Here are a few lowlights from a “lessons learned” review conducted by an external consultant (and accepted in full by the bank). Senior management “lacked the experience and capability to effectively implement the VREQ”. Those same managers lacked awareness of “the seriousness of not complying”. Several members “had different understandings of whom at Starling had responsibility for the VREQ”. Engineering teams, given responsibility for upgrading the systems and controls to implement the VREQ were not told of the existence of the regulatory order.

Starling has better procedures in place now, the FCA agrees, and the bank’s chair, David Sproul – on the board since 2021 (and, incidentally, also the new chair of South West Water’s owner, Pennon) – is full of apologies. A £29m fine will hurt, but Starling should count itself lucky: under the fining system for this type of offence, the FCA could have imposed a much larger sum but deemed it “disproportionate” to do so.

The other damage, surely, will be to any short-term hopes Starling held of listing on the stock market. The possibility of a flotation has been bubbling away since founder Anne Boden stepped down as chief executive last year, with the baffling explanation that there was a potential conflict between that day-to-day job and her status as a near-5% shareholder. If she were still in the top job today, her position would be uncomfortable. She left the board entirely in June this year.

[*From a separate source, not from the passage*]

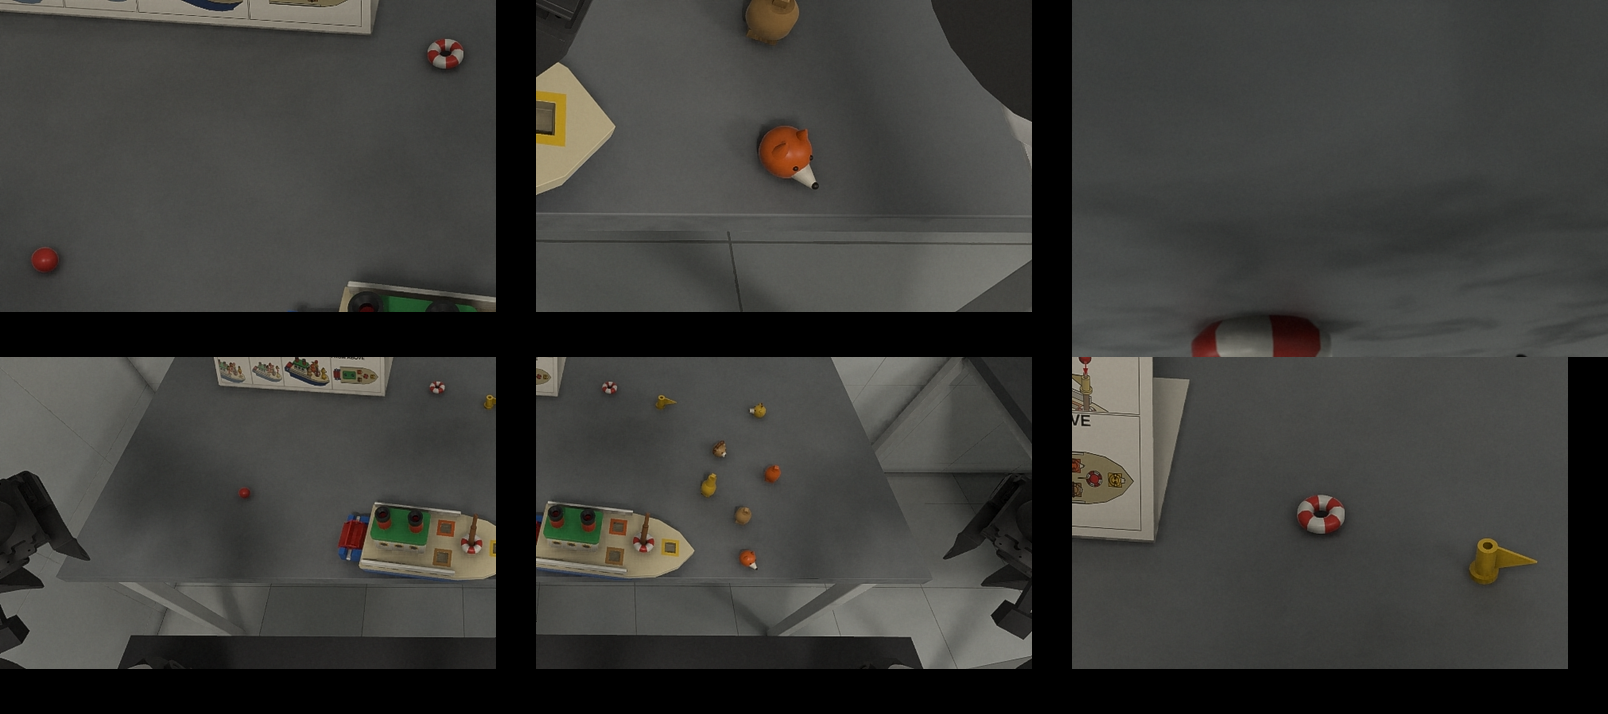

The other running story has concerned Starling’s handling of state-backed Covid loans to small- and medium-sized (SME) companies. Theodore Agnew, anti-fraud minister in the last government before his resignation, alleged in 2022 that Starling did not run adequate checks on borrowers and so acted “against the government and taxpayers’ interests”. Starling furiously denied the allegation, but it could hardly be more central to its business: almost 90% of its £832m SME loan book at the end of its last financial year carried a government guarantee.

In short, Starling needs a long period of controversy-free stability before it contemplates the public markets. That means years. The big league will have to wait.